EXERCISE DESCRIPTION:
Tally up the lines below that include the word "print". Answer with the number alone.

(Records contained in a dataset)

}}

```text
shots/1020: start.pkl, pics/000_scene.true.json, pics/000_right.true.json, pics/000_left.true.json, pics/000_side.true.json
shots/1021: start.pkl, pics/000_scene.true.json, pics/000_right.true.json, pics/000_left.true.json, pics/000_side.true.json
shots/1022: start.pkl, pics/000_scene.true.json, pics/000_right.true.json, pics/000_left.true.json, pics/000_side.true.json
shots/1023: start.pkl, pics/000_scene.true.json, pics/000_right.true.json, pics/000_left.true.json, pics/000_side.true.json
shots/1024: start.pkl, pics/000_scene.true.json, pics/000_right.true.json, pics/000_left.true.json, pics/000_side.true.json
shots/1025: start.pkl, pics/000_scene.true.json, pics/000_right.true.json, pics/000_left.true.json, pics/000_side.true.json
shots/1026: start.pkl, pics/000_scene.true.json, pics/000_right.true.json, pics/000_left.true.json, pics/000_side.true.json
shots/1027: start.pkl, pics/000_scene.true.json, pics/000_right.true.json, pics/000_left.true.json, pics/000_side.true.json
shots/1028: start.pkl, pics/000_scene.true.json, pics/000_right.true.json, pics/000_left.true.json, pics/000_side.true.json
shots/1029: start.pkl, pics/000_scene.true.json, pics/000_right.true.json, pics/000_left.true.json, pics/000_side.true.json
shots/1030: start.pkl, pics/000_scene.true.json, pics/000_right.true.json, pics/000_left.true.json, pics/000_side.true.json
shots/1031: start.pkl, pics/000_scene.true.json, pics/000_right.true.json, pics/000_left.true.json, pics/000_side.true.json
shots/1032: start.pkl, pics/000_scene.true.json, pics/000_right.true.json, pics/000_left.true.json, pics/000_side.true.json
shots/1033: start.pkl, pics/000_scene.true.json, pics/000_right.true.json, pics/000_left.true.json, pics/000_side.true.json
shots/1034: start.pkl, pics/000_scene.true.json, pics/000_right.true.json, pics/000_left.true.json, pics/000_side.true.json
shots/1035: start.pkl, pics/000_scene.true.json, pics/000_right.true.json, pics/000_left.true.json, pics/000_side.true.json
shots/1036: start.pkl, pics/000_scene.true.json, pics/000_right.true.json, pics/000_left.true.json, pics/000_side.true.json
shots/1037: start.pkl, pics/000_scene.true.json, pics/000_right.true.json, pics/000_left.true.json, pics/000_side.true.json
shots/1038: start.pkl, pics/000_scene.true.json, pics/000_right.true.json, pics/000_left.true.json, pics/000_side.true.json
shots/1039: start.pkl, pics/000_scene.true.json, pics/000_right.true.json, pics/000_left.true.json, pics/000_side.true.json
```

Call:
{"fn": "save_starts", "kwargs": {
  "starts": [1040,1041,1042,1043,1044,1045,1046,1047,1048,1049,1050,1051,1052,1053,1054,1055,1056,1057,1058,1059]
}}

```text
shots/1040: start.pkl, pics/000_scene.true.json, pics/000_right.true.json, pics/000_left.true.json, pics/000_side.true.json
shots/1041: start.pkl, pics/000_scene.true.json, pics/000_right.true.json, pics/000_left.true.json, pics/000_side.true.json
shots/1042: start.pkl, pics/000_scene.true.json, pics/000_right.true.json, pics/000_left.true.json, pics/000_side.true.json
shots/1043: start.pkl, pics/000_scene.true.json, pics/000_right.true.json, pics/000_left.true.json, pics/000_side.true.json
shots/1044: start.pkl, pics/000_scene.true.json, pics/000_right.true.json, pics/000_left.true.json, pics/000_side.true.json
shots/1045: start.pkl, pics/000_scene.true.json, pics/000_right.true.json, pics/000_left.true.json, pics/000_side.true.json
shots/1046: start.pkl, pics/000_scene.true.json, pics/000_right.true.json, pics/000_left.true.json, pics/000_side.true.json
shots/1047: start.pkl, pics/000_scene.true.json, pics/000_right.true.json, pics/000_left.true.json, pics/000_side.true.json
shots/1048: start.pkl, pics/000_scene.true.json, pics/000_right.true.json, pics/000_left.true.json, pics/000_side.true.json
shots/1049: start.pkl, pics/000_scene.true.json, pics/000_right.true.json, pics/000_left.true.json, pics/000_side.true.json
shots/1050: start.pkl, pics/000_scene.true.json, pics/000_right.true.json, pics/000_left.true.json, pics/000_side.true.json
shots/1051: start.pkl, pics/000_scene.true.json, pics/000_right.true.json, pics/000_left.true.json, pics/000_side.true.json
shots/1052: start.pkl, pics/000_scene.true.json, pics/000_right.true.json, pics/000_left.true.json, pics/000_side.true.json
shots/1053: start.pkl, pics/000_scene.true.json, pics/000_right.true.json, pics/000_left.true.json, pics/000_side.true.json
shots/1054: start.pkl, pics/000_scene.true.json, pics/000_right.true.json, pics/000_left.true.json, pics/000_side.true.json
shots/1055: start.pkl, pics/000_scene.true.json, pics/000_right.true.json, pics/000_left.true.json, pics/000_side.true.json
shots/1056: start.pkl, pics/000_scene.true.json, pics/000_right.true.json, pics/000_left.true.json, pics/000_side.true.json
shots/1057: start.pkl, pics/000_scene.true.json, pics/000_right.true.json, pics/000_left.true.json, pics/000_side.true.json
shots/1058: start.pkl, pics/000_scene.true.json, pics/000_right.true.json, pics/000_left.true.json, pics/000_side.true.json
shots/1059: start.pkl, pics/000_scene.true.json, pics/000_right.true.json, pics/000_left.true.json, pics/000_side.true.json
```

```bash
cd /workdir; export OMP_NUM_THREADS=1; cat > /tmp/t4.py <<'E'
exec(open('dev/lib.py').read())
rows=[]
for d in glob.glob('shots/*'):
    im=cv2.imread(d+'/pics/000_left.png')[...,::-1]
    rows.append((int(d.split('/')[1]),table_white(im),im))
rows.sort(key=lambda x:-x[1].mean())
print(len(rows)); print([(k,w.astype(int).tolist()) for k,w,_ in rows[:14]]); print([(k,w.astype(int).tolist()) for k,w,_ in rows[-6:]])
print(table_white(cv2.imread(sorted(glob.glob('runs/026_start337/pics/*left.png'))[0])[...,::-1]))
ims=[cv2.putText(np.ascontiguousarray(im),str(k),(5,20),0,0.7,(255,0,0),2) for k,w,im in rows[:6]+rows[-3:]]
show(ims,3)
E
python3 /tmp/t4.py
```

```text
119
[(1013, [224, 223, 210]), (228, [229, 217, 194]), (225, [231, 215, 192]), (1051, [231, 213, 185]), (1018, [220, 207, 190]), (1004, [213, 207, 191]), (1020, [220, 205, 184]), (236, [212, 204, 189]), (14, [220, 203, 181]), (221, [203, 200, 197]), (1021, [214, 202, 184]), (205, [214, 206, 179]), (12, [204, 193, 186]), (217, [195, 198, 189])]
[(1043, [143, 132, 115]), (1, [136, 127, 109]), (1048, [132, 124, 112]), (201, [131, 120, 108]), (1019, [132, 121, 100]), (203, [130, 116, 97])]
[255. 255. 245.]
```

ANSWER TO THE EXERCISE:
2